E mesmo tribunal acrescentou no ac. de 16/04/2013, rec. 43/12, em processo de contraordenação que “IV- Estão excluídas do reenvio prejudicial, previsto no art. 267.º do TFUE, as questões relativas à interpretação ou à apreciação das normas legislativas ou regulamentares de direito interno, bem como as de compatibilidade delas com o direito comunitário. V – Mesmo no domínio do reenvio obrigatório, se entende que, não se suscitando dúvida razoável, será caso de dispensa dessa obrigação de reenvio.”
V - A falta de fundamentação não se verifica, já que o acórdão é exaustivo na fundamentação e em alinhavar o porquê da condenação. E debruçou-se sobre todas as questões suscitadas. Questões que não se confundem com argumentos. Sendo que o tribunal só é obrigado a pronunciar-se sobre as questões suscitadas e não sobre todos os argumentos utilizados.
Destarte, por aqui, nulidade inexiste.
VI - As irregularidades processuais previstas no artigo 123 do CPP são irregularidades de actos processuais que não da sentença, donde não pode o arguido invocá-las contra esta.
VII - Não se vislumbra que tenha havido condenação por factos diversos dos da acusação. Desde o princípio ao fim do processo o que tem estado em causa e provocou a condenação foi sempre a falta de declaração do dinheiro líquido transportado. Nem mais nem menos.
VIII - Donde também não se vislumbra qualquer excesso de pronúncia.
IX - No mais, o que o arguido pretende é arguir erro de julgamento cuja arguição só pode ter lugar em recurso, se tal admissível for. E aqui nem a questão da admissibilidade chegou a colocar-se porque nem sequer foi interposto.
Com o que, em nosso parecer, se deve indeferir a pedida reforma do acórdão.
***
Os vistos foram dispensados, com a prévia anuência dos Juízes-Adjuntos.
***
Questões a decidir no recurso

Cumpre apreciar e decidir as questões colocadas pelo Recorrente na reclamação e pedido de reforma do julgado por este Tribunal Central Administrativo Norte no acórdão proferido nos presentes autos em 11 de fevereiro de 2021.


II. Fundamentação

O Recorrente inicia o seu requerimento suscitando a questão prévia da respetiva tempestividade, atento o disposto na Lei n.º 1-A/2020, de 19 de março, na redação dada pela Lei n.º 4-B/2021, de 1 de fevereiro.

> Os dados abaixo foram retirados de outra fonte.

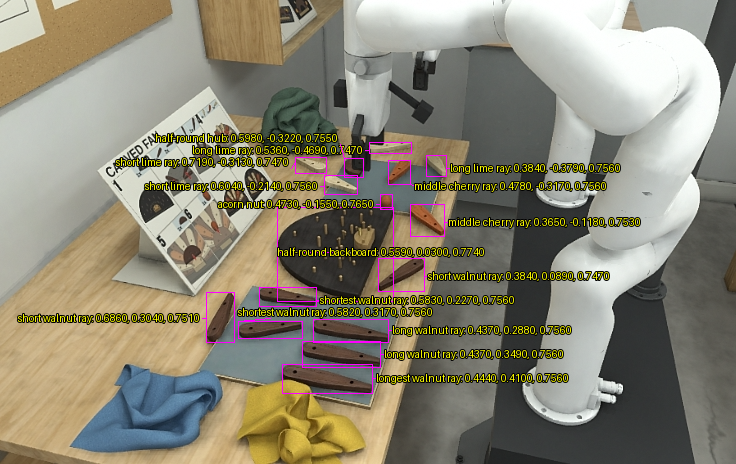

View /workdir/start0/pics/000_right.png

O requerimento em apreciação deu entrada neste Tribunal em 2021-03-04 (cf. fls. 600 dos autos, na numeração do SITAF), facto que o Recorrente não disputa, tendo o mesmo sido notificado eletronicamente do acórdão objeto da reclamação/pedido de reforma em causa em 2021-02-15 (cf. fls. 585 dos autos, na numeração do SITAF).

Foi liquidada, e paga pelo Recorrente, multa (cf., respetivamente, fls. 642 e 643 e s dos autos, na numeração do SITAF), nos termos do “nos termos do disposto no artigo 107.º-A, alínea c), do CPP, aplicável ex vi do disposto no artigo 41.º n.º 1 RGCO”, tal como requerido pelo Recorrente no art. 13.º do seu requerimento de reclamação/pedido de reforma.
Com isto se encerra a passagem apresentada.